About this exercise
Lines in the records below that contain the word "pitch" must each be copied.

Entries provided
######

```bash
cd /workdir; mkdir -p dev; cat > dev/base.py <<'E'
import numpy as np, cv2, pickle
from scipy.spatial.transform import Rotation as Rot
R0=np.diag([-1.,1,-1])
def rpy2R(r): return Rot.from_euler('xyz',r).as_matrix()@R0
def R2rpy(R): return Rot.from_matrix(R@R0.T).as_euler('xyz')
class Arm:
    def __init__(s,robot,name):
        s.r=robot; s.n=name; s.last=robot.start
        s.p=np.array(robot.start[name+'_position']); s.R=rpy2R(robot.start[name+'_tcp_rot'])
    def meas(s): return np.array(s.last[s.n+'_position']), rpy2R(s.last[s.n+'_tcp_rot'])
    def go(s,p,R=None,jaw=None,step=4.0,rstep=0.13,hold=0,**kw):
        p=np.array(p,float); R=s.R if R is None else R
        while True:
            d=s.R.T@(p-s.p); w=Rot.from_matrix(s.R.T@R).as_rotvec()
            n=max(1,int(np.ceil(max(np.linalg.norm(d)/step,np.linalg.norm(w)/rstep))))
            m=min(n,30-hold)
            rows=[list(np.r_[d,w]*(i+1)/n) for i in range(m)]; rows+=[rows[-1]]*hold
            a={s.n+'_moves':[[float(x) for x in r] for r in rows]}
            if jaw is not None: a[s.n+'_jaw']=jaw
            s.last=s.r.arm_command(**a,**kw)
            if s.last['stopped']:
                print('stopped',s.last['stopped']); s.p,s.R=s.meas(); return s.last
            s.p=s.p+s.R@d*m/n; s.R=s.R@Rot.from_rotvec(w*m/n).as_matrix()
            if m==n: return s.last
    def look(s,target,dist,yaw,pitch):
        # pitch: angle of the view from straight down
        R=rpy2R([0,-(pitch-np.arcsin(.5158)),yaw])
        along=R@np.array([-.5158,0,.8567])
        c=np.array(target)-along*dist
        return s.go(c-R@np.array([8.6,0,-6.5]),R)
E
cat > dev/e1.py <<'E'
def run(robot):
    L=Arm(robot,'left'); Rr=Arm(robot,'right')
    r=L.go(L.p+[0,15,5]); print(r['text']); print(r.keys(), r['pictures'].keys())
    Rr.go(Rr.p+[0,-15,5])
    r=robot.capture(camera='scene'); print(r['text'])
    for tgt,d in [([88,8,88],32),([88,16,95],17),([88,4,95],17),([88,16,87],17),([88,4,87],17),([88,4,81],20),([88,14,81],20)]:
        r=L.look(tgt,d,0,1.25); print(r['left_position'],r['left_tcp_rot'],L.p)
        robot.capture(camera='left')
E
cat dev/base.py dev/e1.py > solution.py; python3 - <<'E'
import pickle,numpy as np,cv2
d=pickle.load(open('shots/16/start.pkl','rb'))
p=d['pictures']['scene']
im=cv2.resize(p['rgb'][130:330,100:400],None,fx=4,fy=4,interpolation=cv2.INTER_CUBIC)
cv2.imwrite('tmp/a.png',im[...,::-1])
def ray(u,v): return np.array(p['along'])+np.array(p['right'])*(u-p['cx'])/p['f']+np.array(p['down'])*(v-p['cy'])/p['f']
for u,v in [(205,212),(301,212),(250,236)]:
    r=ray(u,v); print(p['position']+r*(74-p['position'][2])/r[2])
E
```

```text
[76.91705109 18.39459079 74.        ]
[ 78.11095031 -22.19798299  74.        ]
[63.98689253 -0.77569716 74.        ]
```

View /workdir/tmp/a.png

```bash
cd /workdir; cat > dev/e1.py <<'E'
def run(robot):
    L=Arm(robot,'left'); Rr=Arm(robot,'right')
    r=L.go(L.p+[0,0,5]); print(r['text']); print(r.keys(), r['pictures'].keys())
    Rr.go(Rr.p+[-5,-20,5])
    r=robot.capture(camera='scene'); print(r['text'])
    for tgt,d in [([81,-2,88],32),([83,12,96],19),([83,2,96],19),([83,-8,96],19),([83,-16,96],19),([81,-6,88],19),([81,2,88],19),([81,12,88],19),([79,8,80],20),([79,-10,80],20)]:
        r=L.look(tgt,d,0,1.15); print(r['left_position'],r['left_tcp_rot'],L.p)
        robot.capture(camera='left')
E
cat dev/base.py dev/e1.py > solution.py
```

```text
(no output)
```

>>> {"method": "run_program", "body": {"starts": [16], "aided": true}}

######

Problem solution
    def look(s,target,dist,yaw,pitch):
        # pitch: angle of the view from straight down
        R=rpy2R([0,-(pitch-np.arcsin(.5158)),yaw])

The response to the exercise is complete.